Se já antes a geografia era criada para marcar divisões espaciais e, assim,
definir as visões de mundo, agora parece ter havido uma radicalização deste
processo, e a geografia passa a ser percebida, na esfera física, em coordenação
com o que se quer valorizar na esfera cultural. Pode-se dizer que houve uma
autonomização do espaço em relação à geografia a que faz referência. Esta é
deslocada (desterritorializada, para ficarmos numa categoria da globalização)

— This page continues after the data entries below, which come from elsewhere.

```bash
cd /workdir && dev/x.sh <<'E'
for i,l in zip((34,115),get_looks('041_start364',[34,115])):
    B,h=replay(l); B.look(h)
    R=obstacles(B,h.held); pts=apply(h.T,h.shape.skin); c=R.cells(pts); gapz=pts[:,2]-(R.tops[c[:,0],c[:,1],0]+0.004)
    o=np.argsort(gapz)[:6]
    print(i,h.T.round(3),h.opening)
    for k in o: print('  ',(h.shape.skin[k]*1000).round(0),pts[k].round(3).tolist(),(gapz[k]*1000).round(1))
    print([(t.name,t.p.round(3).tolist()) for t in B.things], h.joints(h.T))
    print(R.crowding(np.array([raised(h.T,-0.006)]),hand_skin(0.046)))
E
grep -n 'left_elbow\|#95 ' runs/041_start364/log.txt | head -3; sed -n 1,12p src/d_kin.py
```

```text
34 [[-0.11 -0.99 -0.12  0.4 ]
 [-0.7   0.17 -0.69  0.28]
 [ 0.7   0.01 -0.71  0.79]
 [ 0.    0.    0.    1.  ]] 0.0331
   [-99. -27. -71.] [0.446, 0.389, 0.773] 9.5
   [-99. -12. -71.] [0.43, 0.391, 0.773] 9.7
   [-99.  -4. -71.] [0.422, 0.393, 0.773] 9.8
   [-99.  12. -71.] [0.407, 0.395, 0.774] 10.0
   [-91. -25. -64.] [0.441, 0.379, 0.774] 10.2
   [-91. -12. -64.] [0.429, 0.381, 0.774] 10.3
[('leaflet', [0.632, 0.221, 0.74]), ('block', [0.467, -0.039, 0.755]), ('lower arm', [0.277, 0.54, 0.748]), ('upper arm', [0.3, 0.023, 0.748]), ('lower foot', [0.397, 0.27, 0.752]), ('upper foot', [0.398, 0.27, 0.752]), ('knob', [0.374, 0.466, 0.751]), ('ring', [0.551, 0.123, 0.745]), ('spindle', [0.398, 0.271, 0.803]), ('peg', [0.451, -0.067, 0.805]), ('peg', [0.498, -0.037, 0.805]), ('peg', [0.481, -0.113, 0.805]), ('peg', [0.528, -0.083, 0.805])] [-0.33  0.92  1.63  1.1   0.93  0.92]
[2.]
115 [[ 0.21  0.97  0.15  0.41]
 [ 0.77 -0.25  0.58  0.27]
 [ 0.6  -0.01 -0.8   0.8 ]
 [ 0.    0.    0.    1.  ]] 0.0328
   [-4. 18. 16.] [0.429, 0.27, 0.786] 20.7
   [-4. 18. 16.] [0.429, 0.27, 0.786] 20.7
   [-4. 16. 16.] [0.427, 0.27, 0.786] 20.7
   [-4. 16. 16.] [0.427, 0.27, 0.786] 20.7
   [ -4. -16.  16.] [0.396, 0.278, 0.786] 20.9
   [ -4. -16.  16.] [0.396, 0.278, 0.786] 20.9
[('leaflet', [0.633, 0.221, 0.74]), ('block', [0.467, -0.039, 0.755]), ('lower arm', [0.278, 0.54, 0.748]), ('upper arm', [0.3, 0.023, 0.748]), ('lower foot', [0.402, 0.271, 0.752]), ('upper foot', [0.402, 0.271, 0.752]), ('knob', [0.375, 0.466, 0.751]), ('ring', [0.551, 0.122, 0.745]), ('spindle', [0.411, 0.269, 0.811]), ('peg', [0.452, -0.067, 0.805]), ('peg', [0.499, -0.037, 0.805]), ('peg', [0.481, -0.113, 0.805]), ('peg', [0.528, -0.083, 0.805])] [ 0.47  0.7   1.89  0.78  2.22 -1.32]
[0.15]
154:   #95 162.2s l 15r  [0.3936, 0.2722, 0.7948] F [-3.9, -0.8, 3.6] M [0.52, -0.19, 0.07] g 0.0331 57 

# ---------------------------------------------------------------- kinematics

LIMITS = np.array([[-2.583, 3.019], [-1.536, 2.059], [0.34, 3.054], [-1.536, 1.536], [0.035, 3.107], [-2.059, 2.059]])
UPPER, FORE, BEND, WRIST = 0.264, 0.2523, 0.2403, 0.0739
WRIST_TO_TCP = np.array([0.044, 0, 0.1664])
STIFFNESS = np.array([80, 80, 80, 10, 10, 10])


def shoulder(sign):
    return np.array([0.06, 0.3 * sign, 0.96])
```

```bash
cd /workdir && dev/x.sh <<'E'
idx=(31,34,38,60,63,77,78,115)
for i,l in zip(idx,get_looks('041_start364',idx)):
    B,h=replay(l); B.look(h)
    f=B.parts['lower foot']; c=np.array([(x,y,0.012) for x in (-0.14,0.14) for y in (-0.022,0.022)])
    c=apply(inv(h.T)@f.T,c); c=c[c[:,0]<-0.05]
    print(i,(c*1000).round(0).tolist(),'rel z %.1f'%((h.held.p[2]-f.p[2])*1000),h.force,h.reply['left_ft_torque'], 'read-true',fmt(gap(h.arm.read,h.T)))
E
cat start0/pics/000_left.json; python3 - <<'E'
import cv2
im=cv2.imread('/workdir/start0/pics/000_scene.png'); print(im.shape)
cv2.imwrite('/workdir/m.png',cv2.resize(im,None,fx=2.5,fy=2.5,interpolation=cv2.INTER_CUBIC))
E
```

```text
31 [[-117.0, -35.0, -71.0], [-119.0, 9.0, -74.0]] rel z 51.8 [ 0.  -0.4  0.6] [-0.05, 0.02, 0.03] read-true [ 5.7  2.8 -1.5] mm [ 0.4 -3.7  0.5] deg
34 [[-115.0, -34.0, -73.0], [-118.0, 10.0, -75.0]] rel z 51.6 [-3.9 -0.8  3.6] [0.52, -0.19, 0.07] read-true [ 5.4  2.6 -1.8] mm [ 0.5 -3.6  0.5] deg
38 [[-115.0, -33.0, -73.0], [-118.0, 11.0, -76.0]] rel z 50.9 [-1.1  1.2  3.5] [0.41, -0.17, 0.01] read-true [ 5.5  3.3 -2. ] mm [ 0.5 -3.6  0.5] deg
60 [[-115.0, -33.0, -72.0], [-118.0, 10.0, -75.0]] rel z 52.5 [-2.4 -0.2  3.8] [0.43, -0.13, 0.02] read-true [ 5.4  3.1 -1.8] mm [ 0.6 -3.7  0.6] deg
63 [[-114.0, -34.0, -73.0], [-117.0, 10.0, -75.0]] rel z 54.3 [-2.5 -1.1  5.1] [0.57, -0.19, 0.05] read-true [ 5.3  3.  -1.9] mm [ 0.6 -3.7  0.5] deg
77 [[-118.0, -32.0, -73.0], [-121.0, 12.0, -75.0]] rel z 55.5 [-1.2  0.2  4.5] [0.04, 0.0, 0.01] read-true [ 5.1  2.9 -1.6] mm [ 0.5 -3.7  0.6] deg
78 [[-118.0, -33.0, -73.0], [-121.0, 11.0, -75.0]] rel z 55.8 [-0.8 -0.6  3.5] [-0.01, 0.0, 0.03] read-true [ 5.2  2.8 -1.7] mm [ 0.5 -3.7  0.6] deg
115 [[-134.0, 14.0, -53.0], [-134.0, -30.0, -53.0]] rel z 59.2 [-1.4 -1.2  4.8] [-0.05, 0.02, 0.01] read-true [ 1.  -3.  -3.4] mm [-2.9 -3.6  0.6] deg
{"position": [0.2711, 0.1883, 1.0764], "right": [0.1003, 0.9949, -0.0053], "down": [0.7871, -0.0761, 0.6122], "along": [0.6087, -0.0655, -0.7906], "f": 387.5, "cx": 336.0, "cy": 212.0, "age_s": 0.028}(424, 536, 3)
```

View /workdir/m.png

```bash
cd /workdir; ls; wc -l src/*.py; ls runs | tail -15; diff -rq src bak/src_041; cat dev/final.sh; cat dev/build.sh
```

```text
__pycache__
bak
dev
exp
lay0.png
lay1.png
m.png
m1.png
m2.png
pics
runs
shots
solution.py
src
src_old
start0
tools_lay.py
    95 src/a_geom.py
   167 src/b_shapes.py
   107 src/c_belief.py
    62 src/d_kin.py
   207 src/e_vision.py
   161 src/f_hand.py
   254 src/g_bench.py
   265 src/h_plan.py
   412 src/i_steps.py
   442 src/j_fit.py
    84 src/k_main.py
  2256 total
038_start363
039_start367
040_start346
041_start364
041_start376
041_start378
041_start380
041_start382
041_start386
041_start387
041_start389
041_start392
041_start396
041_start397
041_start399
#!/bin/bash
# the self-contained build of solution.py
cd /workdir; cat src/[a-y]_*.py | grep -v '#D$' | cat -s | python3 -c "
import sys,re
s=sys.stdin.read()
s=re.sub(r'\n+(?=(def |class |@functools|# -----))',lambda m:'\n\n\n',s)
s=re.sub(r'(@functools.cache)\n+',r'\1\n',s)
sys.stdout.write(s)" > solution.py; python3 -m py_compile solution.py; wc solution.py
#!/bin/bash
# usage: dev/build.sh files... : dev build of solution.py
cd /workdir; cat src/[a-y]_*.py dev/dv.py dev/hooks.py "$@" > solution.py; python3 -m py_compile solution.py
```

em função do primeiro, sendo esse articulado a partir de interesses de actores
(em escalas diferentes de possibilidades) em mobilizar as suas culturas de
acordo com as referências que deseja fazer. Se antes a geografia era definida
por motivos aleatórios, mas assim que definida se mantinha fixa, agora ela pode
mover-se. A positividade actual da ideia da diversidade é que permite que o
oriente, por exemplo, se desloque para a Dinamarca ou para os Estados Unidos,
e lá produza sentido. Contudo, tal deslocamento não é aleatório em termos
culturais ou sociológicos. Na verdade, dá-se conforme regras controladas em
estruturas rígidas de poder (como as das indústrias culturais); em função de
culturas particulares que se valorizaram historicamente e que hoje por suas
condições económicas, mas também políticas e simbólicas são capazes de ditar
tais regras que impõem ideais universais para coordenar um mundo diverso. Os
movimentos culturais, então, não são livres como bem sabem, noutros
movimentos, os milhões de imigrantes em países ricos assim como a visão que
temos do mundo pela óptica da diversidade é condicionada. Daí que o mundo que
percebemos como diverso, na verdade, esteja tão repleto de universais.